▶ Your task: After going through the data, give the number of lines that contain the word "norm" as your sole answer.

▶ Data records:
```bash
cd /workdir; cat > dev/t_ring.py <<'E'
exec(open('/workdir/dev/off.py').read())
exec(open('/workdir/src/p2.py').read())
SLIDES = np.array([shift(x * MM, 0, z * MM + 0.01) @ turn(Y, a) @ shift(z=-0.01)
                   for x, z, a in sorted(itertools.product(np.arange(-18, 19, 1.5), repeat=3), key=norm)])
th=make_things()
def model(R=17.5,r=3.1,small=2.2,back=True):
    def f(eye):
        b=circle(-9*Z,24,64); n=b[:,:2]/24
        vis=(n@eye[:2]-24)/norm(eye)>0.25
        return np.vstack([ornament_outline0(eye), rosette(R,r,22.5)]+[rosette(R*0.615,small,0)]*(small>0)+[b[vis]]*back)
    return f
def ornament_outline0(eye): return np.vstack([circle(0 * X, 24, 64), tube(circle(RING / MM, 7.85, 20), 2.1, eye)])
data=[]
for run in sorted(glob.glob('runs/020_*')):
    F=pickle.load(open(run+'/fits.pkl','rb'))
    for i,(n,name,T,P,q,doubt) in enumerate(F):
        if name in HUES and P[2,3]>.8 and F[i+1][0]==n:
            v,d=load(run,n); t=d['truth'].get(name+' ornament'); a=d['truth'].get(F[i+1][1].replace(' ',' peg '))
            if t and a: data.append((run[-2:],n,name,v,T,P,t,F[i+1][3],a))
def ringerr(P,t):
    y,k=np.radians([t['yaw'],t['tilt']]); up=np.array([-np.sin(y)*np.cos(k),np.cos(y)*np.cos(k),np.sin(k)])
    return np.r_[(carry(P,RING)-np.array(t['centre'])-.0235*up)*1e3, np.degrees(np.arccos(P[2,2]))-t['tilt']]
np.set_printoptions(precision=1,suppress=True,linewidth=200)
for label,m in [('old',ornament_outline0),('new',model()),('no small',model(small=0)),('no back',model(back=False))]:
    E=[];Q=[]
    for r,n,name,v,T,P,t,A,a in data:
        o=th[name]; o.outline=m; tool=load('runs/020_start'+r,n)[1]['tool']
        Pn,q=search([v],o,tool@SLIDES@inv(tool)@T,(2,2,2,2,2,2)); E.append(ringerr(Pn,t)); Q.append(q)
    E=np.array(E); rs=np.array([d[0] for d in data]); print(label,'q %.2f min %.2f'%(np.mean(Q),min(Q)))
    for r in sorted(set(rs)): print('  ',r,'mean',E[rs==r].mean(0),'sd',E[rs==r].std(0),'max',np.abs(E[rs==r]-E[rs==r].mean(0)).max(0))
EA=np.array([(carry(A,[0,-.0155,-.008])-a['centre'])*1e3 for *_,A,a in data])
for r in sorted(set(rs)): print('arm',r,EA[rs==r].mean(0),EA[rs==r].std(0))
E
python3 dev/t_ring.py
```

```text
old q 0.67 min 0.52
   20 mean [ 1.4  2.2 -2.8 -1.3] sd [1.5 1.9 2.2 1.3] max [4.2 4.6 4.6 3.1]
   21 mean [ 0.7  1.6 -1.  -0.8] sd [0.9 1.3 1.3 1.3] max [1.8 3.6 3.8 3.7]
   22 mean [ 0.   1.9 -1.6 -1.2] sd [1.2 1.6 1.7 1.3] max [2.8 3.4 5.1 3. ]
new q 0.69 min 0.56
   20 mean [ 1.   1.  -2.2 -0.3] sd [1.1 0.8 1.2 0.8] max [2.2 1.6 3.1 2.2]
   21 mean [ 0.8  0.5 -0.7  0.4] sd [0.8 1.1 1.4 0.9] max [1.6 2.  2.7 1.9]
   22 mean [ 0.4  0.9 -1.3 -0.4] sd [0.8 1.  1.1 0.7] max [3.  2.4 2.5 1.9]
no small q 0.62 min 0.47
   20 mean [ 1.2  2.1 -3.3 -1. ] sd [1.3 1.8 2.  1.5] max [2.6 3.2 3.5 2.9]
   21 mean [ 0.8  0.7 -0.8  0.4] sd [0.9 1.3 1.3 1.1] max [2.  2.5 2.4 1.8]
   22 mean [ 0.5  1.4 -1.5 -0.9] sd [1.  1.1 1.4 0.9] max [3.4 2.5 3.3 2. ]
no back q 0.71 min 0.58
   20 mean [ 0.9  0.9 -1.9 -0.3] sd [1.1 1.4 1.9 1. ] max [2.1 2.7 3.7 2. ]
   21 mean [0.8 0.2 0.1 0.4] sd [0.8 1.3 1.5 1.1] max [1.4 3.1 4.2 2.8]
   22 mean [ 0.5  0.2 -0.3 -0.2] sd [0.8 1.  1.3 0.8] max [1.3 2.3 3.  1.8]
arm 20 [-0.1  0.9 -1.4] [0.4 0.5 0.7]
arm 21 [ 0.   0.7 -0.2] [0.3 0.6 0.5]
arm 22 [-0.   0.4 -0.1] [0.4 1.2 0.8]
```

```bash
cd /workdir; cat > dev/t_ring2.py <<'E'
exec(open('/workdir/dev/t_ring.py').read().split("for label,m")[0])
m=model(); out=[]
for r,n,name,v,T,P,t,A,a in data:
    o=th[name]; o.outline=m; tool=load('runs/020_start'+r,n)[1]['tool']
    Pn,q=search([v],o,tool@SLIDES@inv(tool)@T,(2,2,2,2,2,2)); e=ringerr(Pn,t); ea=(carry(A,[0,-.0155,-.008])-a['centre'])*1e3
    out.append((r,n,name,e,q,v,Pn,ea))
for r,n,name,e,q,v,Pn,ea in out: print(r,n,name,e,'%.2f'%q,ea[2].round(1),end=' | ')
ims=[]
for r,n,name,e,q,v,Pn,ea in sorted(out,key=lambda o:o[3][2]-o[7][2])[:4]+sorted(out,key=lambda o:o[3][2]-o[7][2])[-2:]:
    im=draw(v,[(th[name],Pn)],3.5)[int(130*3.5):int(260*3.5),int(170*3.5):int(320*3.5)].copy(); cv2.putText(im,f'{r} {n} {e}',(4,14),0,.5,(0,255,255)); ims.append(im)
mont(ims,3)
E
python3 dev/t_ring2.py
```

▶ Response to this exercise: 2